If one does not accept the narrow path of Orthodoxy, why
should he care to be Orthodox, except for something so superficial as the
fatuous, and fastuous claim—mentioned above—that he “belongs to the right
religion"? This pursuit of proud status through religion is, to me,
similar to the fruitless pursuit of a state-of-the-art telescope by a blind
man.
• As a post-script, let me say that if my comments seem at
times sharp, they are deliberately so. Those who wish to
compromise us Orthodox traditionalists, while adhering to some sort of
religious syncretism or to the appurtenance of what used to be called the
"comfortable pew,” should be quite forcefully upbraided for making us
their allegedly fundamentalist “whipping boys." They are not only unfair
to us, but they also disfigure Patristic tradition itself, to which we turn in
presenting an organic Orthodoxy which
we live and which we try to preserve and which they use to denigrate us. As an
example of all of this. I suggest that you read a piece on our Synod website:
http://www.synodinresistance.org/Annals_en/E2d029barnes.pdf
This article touches passim
on many of the issues I have discussed above.
As for those critics who call us fundamentalistic cretins and
hateful purveyors of a religion of laws and canons, on account of our
opposition to the superficies of political ecumenism, many of the same have
fiercely essayed to accommodate the fundamentalistic legalism of Papal
supremacy to Orthodoxy, in their ecumenical efforts to court the (tarnished)
prestige of the Vatican.
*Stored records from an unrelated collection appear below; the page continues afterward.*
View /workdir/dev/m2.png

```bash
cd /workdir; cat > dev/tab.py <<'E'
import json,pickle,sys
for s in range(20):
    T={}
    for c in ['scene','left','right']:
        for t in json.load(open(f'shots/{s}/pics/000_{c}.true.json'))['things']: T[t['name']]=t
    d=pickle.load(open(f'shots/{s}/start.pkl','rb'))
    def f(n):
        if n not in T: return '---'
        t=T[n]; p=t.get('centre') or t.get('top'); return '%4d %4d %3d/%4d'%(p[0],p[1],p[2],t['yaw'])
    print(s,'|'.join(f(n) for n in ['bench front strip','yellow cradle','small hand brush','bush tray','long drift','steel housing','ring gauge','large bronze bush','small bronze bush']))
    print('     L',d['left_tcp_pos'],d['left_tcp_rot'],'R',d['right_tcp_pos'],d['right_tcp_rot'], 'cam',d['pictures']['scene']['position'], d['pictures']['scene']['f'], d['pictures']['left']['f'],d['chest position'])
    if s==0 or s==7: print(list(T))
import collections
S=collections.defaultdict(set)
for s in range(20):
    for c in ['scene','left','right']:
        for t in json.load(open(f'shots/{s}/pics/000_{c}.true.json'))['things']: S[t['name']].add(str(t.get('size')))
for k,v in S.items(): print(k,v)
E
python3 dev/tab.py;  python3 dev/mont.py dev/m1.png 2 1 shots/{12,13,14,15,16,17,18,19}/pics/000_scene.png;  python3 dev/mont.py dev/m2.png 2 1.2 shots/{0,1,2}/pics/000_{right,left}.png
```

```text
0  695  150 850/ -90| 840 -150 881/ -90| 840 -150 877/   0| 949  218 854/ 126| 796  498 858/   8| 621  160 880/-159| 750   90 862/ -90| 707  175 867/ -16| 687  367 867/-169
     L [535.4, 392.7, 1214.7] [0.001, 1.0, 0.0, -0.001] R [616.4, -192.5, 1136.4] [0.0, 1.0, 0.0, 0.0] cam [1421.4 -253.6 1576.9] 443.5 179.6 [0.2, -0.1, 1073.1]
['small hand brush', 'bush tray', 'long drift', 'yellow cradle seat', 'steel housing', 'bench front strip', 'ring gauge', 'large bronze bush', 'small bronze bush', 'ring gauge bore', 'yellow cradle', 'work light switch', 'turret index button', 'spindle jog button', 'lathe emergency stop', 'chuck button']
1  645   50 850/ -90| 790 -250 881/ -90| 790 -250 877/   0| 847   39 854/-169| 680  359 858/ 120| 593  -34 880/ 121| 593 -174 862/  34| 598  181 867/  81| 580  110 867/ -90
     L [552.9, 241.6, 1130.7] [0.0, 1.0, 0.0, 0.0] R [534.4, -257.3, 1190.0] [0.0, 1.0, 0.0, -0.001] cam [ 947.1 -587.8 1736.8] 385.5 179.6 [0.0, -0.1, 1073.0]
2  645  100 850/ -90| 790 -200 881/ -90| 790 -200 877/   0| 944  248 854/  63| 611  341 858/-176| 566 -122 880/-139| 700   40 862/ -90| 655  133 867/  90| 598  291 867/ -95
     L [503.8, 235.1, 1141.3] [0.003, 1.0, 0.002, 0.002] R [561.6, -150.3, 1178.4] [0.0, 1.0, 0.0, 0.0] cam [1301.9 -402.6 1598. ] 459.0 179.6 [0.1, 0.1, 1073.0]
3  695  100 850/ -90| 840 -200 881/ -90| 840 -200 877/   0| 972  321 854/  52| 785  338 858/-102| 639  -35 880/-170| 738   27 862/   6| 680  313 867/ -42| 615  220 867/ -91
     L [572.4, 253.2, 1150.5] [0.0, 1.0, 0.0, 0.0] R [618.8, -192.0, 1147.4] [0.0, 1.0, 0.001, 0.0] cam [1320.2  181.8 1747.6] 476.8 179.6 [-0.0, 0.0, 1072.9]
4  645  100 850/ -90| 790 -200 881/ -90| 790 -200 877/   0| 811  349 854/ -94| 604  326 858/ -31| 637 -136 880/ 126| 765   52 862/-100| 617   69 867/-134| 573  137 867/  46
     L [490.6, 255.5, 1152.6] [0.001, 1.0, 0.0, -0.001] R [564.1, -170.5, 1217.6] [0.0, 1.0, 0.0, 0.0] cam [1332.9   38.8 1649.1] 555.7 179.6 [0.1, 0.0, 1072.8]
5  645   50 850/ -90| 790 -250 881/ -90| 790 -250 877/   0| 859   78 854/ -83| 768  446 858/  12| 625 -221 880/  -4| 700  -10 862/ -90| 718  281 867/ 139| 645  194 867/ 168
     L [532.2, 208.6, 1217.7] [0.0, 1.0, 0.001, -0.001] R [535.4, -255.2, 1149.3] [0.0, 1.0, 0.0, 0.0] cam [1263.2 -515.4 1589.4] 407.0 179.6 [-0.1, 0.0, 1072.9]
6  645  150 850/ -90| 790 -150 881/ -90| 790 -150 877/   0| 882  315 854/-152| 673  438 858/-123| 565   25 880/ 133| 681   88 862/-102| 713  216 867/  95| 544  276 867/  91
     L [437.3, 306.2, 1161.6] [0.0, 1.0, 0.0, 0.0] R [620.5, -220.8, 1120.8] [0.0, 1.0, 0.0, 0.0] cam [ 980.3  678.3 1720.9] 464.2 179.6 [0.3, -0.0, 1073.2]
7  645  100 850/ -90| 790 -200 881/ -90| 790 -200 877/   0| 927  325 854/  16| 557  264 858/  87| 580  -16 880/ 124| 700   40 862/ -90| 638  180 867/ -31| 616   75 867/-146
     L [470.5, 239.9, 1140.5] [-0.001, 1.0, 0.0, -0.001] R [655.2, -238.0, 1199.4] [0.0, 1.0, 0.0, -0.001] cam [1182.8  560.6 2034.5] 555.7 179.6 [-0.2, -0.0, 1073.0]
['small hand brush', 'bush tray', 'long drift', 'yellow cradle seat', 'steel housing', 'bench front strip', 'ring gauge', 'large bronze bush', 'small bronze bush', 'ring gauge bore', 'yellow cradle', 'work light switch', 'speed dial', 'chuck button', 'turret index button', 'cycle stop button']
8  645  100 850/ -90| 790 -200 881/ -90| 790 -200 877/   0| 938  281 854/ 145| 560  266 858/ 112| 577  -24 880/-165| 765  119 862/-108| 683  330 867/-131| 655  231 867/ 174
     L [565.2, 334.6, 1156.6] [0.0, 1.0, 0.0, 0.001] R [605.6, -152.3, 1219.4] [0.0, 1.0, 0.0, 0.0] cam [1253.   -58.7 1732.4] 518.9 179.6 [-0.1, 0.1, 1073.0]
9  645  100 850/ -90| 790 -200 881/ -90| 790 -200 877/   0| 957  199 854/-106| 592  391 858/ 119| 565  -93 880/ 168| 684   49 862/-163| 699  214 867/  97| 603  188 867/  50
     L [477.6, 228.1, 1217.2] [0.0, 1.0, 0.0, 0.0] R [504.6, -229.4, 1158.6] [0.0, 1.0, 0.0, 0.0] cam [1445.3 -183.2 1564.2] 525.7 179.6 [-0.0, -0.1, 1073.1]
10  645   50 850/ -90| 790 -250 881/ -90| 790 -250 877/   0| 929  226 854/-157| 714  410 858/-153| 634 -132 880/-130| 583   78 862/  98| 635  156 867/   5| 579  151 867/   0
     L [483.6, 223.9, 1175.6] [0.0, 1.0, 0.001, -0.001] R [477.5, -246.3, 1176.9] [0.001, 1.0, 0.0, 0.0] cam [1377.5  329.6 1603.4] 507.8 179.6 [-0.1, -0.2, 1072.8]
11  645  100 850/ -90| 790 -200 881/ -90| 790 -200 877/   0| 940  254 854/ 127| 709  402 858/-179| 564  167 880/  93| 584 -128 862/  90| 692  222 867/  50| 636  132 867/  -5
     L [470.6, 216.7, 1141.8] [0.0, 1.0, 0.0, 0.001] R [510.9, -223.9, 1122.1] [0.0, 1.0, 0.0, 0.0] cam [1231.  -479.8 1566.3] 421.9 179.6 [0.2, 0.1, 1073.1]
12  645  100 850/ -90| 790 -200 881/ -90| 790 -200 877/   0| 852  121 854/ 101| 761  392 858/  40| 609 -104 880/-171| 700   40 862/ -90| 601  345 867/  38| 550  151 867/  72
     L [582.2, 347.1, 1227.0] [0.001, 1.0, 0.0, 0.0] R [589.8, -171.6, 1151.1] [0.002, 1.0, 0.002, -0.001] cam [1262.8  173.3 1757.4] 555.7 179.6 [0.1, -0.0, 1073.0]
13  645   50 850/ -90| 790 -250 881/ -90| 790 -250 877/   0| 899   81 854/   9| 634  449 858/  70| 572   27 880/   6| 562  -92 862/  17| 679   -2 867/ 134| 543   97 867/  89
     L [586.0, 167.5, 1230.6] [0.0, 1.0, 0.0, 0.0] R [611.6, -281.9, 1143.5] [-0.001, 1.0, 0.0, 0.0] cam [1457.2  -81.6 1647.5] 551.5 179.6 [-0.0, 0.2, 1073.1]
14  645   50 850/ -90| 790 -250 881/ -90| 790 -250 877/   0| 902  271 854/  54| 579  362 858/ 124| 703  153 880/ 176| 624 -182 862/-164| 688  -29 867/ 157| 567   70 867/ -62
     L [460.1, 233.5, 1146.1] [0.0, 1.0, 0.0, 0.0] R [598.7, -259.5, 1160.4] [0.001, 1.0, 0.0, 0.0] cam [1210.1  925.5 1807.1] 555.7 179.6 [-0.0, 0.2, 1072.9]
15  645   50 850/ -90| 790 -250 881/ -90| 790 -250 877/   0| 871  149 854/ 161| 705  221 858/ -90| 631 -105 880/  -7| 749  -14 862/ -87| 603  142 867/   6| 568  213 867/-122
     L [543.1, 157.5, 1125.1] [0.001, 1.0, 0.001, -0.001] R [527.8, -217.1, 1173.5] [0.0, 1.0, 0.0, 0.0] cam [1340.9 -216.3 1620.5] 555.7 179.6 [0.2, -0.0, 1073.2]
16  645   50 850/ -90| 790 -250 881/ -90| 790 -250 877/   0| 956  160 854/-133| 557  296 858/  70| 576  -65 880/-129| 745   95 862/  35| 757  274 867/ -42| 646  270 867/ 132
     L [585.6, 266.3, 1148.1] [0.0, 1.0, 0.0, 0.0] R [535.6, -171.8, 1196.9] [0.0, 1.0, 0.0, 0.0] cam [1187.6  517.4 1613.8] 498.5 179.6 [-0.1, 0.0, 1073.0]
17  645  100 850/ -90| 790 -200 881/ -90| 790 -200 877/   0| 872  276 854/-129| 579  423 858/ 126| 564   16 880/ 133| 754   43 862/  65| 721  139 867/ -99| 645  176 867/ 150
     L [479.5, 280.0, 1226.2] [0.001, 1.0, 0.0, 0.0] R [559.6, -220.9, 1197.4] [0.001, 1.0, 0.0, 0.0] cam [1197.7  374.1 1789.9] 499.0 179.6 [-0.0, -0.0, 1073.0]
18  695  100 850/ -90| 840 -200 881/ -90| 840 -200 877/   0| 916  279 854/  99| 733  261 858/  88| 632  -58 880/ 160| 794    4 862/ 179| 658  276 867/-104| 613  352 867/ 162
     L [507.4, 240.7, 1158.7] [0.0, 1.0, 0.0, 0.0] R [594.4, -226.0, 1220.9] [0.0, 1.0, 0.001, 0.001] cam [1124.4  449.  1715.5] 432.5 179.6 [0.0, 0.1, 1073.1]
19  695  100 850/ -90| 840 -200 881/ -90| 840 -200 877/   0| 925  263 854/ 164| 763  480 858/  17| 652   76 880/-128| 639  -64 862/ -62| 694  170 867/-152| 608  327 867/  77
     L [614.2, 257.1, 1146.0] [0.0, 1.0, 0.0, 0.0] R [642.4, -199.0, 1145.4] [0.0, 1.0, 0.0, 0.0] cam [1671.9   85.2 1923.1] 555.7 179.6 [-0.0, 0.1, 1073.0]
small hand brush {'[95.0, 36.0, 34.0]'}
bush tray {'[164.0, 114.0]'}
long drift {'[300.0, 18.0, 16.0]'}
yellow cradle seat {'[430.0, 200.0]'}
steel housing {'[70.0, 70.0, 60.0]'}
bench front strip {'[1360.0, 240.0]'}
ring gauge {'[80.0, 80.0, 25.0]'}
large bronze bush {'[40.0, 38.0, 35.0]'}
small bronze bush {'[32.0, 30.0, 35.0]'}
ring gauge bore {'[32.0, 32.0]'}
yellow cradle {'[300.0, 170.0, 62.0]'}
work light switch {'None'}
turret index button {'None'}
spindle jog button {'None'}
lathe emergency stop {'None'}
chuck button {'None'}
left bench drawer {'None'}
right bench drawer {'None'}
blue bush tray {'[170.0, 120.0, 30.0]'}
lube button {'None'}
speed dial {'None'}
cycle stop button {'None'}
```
Calling us “peasants in clerical garb" and
religious bigots—and we are not
bigots—, and accusing us of posing as "parallel churches” to their
“official” bodies, they dismiss us as the detritus of antiquity, yet embrace
the heterodox as “brothers.” This is where disdain for Holy Tradition and for
those who follow it leads: to contradiction and hypocrisy. And one might
rightly argue that these foibles at least compromise
the action of Grace.
Source: Orthodox
Tradition, Volume XXIV (2007), No. 3, pp. 41-43.